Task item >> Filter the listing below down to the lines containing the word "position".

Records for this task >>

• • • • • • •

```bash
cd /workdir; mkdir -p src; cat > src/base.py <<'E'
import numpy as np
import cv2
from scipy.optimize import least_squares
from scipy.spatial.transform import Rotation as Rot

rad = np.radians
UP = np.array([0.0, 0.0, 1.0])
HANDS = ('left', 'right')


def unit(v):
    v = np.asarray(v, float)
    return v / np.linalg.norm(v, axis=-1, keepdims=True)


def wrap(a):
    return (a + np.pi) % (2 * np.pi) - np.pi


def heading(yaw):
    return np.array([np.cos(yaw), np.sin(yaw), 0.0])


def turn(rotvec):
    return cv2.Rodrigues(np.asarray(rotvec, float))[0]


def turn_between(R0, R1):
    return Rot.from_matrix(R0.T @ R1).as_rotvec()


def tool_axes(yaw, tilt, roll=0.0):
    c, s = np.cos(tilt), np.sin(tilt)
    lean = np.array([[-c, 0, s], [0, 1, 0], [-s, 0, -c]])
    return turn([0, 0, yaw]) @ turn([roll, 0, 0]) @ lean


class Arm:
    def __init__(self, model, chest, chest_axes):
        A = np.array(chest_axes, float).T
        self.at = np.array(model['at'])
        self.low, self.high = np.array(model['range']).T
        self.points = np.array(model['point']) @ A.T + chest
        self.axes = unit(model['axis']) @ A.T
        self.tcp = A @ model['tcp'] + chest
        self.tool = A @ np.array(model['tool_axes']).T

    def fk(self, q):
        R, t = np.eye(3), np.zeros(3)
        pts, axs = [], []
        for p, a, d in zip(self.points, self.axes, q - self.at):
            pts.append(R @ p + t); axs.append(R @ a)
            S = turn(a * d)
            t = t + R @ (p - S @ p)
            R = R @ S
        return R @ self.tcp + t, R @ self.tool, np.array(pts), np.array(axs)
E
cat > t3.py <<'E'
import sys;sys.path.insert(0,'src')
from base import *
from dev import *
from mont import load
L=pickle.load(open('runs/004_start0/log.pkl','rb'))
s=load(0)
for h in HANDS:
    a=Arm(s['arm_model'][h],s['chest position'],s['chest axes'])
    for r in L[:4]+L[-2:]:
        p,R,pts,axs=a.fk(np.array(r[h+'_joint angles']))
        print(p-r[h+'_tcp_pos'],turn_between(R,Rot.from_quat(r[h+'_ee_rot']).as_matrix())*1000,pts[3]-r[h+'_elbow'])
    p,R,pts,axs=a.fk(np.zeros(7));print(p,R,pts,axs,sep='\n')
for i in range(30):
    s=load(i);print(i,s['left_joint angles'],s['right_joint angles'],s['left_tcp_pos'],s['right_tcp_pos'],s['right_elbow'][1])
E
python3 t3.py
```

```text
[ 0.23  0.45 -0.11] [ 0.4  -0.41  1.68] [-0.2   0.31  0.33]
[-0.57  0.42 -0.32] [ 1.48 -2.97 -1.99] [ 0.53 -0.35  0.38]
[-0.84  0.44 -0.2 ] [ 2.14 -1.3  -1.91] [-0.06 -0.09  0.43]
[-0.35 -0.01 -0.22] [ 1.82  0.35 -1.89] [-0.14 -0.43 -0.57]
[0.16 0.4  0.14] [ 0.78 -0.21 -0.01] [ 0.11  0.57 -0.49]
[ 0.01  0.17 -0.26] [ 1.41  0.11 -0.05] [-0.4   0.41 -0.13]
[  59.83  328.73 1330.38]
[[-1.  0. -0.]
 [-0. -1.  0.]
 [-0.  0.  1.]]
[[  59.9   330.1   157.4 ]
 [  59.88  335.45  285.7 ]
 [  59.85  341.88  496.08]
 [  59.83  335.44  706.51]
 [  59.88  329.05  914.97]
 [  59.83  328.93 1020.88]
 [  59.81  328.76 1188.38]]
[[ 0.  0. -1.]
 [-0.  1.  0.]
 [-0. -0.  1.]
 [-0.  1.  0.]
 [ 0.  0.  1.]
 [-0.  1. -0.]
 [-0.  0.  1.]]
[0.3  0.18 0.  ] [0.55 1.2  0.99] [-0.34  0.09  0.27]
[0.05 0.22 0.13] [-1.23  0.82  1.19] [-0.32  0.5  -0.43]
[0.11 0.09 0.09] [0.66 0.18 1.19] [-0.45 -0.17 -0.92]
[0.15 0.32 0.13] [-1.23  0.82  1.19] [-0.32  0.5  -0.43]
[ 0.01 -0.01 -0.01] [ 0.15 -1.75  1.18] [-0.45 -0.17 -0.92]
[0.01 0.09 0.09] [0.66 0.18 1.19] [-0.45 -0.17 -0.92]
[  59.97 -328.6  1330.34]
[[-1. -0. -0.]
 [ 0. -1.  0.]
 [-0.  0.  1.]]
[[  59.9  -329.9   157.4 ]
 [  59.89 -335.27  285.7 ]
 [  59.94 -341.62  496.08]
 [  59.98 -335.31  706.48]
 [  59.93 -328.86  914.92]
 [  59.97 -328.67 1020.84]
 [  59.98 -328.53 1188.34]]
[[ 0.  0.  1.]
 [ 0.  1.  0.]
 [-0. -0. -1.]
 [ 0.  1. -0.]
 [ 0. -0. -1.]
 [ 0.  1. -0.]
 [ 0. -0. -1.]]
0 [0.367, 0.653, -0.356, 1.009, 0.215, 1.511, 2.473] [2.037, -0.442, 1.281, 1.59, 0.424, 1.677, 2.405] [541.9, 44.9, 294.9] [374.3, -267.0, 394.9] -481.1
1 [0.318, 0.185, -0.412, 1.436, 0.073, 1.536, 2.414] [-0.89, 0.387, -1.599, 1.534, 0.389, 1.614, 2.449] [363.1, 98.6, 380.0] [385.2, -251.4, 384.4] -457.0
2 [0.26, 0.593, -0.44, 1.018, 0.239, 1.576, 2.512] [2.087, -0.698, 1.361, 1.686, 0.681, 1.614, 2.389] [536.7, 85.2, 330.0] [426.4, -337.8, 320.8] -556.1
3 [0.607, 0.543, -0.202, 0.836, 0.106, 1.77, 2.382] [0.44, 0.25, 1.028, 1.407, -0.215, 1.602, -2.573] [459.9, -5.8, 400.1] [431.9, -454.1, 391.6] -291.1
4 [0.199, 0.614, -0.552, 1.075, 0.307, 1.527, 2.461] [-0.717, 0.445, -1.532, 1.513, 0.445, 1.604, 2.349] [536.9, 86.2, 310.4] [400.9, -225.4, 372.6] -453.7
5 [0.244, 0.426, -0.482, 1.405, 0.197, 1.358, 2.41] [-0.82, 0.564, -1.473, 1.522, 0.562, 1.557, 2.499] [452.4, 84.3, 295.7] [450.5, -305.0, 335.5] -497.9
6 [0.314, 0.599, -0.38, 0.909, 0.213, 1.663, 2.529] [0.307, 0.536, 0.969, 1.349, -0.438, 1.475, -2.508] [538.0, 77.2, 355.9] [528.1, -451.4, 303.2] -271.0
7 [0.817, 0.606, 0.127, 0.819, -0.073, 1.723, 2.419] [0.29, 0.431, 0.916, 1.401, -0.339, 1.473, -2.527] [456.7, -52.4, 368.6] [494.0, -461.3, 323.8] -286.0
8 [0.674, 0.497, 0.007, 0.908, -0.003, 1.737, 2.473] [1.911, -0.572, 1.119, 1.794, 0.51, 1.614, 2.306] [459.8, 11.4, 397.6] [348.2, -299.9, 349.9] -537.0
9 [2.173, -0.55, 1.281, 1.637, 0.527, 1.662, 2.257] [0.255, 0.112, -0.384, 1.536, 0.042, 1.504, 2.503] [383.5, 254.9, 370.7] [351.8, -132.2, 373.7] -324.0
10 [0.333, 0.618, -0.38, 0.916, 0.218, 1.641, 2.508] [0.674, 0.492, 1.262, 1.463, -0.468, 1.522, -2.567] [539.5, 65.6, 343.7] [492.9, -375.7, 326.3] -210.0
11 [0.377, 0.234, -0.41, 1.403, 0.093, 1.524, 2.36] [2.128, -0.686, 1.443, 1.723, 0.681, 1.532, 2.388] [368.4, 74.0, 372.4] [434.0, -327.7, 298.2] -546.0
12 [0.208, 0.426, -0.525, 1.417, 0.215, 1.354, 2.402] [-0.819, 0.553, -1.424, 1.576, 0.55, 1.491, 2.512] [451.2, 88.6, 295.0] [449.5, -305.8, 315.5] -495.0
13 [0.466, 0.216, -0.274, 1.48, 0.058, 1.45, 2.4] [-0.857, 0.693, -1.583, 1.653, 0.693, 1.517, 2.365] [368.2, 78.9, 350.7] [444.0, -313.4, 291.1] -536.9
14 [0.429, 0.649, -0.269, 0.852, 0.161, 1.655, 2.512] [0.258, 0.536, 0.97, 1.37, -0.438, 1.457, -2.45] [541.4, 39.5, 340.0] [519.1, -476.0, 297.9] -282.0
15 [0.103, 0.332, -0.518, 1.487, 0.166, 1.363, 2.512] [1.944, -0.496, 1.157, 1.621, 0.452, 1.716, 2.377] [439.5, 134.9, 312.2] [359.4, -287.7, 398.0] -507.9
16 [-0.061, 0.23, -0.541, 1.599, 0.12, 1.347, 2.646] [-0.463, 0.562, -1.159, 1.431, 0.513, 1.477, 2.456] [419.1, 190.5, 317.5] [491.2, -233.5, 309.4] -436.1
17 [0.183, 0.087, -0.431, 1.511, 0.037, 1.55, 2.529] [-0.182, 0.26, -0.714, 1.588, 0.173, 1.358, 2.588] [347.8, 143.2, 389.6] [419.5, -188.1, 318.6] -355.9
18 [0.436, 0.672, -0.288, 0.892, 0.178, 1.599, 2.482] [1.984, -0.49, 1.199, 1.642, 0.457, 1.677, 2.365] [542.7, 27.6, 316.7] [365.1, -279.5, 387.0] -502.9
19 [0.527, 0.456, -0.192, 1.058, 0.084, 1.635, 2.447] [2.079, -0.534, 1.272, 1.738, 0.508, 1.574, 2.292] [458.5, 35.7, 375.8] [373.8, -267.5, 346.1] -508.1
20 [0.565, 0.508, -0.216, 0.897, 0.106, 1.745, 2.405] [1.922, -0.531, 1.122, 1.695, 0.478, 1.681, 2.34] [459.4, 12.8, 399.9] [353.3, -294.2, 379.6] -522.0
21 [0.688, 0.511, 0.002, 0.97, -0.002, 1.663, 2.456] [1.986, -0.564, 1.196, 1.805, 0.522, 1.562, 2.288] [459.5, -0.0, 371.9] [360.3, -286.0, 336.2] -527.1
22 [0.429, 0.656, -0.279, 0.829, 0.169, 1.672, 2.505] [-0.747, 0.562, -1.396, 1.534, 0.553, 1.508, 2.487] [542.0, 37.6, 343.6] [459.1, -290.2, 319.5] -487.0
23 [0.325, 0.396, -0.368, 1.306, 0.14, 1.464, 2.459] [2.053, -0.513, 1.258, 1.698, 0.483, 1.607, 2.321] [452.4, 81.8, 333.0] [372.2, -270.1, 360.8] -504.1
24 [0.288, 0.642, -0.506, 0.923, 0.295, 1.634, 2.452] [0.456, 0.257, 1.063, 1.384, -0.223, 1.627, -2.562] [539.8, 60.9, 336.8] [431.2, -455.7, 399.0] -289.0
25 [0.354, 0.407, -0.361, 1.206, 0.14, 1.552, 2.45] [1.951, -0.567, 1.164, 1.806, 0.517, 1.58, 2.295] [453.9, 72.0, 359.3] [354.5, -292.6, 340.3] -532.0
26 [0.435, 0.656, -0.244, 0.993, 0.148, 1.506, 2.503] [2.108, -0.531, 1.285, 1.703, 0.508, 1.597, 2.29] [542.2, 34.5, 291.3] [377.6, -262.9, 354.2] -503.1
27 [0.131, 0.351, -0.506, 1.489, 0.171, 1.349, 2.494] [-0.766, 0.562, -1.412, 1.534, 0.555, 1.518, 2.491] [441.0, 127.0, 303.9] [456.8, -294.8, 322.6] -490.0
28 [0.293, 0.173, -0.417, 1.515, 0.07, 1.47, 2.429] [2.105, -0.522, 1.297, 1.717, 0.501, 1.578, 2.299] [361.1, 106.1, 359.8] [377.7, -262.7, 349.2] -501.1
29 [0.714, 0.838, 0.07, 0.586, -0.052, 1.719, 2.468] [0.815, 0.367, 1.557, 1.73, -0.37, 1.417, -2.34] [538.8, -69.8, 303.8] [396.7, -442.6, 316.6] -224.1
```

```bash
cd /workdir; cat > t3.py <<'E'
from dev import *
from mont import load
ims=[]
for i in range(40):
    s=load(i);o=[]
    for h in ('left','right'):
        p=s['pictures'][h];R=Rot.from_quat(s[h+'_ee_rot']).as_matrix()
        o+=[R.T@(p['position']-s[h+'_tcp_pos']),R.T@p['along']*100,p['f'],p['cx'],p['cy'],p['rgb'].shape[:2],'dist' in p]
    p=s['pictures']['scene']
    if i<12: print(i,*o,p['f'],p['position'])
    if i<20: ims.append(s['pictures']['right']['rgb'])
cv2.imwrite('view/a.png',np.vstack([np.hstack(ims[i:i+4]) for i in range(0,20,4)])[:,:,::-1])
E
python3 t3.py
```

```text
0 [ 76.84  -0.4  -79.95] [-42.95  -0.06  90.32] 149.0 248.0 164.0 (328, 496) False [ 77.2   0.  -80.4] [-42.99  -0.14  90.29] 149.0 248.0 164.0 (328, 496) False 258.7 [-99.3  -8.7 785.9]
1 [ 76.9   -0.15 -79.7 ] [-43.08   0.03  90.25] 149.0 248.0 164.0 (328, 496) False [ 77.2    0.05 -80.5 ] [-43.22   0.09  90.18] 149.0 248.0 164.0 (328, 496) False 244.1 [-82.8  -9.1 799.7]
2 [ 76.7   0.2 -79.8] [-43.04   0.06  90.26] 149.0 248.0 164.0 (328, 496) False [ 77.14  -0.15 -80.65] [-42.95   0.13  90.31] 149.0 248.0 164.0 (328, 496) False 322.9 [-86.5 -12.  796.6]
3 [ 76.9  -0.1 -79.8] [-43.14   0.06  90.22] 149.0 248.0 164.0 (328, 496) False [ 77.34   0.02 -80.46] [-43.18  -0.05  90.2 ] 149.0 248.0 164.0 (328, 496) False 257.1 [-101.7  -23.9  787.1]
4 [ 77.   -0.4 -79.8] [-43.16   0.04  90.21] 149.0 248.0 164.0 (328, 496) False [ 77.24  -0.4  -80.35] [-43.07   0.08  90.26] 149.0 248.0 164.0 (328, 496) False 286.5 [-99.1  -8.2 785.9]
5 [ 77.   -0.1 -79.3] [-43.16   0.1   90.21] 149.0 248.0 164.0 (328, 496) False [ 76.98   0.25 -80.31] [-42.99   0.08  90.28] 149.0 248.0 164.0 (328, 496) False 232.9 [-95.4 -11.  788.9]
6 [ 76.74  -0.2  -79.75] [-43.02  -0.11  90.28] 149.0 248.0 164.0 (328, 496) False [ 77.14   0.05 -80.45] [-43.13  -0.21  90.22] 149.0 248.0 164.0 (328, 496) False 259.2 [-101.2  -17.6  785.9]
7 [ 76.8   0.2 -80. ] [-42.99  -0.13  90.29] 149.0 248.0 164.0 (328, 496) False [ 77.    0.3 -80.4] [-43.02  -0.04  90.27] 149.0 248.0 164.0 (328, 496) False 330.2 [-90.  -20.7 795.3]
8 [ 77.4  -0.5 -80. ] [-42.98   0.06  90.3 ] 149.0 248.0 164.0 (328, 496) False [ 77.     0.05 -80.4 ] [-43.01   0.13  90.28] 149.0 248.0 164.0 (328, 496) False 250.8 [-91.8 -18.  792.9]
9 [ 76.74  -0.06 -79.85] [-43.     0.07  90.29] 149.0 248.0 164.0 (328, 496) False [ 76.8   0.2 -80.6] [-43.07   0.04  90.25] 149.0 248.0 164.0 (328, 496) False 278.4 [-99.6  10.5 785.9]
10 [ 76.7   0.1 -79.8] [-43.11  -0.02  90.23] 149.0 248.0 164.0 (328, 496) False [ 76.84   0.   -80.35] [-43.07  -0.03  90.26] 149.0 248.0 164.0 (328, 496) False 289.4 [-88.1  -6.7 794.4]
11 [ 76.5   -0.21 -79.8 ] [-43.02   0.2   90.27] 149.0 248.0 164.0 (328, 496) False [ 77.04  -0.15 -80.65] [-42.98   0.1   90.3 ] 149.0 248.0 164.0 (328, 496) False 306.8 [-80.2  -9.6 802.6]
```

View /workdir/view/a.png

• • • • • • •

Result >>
    a=Arm(s['arm_model'][h],s['chest position'],s['chest axes'])
        o+=[R.T@(p['position']-s[h+'_tcp_pos']),R.T@p['along']*100,p['f'],p['cx'],p['cy'],p['rgb'].shape[:2],'dist' in p]
    if i<12: print(i,*o,p['f'],p['position'])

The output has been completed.